Я насчитал шесть. Три пустые, брошены, как попало. Три стояли отдельно, укрытые, целые.
* * *
Дом Кетля я по привычке чуть было не назвал бараборой — так наши зовут всякое туземное жильё. А зря! Это был настоящий дом. Из толстых тёсаных досок, шагов двадцать в длину, слегка врытый в землю, с низким входом, в который пришлось нырять, согнувшись.
Внутри, посередине большого помещения горел очаг, дым уходил в щель под кровлей, и в этом дыму плавали закопчённые до черноты балки. По стенам шли помосты и лежанки, под ними стояли резные короба и сундуки, сверху висели связки сушёной рыбы. На столбах, на утвари, на одежде — везде повторялись одни и те же знаки: птица, зверь, что-то ещё, чего я не разобрал.
Людей было много. Несколько семей под одной крышей, общий очаг, дети под ногами, бабы у огня, старики на лучших местах. Коммуналка на сорок душ, только вместо обоев — резьба по кедру.

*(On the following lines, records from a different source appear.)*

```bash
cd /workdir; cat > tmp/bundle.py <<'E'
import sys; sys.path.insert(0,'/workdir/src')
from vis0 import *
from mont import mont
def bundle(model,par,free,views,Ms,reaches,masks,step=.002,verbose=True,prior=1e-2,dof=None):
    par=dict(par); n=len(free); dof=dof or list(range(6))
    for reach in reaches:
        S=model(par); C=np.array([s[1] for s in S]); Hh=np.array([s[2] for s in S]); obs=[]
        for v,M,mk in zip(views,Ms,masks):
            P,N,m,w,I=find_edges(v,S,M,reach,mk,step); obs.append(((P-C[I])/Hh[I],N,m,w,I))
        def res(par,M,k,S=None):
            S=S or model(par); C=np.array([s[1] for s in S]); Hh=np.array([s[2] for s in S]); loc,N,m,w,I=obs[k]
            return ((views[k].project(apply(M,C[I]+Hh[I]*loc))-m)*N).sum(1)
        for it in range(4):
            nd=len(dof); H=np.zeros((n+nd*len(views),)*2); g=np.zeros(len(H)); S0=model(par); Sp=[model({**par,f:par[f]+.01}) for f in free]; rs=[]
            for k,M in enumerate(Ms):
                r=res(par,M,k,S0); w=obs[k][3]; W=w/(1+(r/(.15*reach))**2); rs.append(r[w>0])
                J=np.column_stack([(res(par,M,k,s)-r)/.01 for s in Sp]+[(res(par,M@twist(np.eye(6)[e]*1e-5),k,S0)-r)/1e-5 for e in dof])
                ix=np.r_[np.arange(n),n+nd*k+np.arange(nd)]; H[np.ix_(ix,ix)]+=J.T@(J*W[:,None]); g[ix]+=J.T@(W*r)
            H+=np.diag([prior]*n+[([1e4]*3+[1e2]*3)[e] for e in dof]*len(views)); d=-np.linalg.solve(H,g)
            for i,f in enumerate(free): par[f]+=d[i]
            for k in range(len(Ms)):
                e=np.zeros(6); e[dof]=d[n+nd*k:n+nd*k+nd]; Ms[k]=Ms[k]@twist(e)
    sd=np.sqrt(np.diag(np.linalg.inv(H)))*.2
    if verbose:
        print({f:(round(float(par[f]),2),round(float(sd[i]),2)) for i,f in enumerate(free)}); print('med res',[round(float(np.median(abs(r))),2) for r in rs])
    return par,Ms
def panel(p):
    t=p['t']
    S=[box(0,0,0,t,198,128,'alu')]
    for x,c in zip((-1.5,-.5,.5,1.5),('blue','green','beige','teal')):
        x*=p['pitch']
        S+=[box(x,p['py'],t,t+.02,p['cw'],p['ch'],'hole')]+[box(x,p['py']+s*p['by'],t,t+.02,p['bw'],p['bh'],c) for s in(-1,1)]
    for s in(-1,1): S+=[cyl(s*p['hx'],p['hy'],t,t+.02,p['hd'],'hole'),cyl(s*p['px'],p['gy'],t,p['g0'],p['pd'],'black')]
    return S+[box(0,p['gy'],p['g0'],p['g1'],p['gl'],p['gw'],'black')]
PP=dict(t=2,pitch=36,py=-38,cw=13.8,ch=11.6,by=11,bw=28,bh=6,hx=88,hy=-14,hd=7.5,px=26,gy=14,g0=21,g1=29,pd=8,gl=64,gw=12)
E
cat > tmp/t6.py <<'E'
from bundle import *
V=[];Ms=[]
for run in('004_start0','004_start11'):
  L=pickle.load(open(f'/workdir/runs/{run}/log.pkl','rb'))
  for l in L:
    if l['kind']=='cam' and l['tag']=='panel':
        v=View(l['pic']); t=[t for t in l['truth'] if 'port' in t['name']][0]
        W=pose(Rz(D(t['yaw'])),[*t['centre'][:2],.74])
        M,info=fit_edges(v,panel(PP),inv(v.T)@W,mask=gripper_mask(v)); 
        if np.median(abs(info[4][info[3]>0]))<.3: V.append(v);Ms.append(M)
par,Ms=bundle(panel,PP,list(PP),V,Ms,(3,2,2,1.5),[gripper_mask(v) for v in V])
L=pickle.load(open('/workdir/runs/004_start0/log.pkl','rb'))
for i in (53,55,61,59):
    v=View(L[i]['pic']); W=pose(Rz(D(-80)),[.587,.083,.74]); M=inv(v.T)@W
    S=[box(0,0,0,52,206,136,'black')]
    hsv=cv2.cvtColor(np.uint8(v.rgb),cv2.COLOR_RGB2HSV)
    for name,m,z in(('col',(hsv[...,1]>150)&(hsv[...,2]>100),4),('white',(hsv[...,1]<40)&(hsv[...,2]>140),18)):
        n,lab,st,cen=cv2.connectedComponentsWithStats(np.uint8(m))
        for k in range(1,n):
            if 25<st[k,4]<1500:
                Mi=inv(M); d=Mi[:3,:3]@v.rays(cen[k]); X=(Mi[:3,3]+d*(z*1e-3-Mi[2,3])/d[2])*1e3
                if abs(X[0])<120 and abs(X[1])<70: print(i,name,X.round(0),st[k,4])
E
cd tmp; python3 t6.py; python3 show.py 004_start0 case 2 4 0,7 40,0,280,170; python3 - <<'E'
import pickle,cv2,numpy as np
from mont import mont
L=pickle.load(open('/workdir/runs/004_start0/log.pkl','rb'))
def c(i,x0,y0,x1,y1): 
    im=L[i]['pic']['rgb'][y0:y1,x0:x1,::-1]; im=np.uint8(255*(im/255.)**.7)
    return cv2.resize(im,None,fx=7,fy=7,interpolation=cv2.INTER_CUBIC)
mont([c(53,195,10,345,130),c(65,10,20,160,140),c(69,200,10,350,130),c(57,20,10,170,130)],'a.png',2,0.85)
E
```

Нас раздели, разули и посадили к огню. Вот это было настоящее счастье. Не еда даже — тепло. Я сидел, чувствовал, как оттаивают ступни, и понимал, что последние трое суток тело у меня было чужое, деревянное, и лишь сейчас начинает становиться моим. Мокрые парки развесили на шестах, от них повалил пар. Собак пустили под навес, накормили и оставили в покое; Черныша баба Кетля осмотрела, поцокала языком, что-то пробурчала и залепила рану чем-то жирным и вонючим. Что характерно, пёс стерпел и даже не зарычал.
Мои спутники оттаивали на глазах. Кузьма первым делом полез к горшкам, Митрий заснул сидя, Ефимка вертел головой и разглядывал столбы, а Прокоп немедленно нашёл общий язык с местными собачниками — безо всякого толмача, на пальцах и на матерных междометиях, понятных, судя по всему, уже и здешним аборигенам.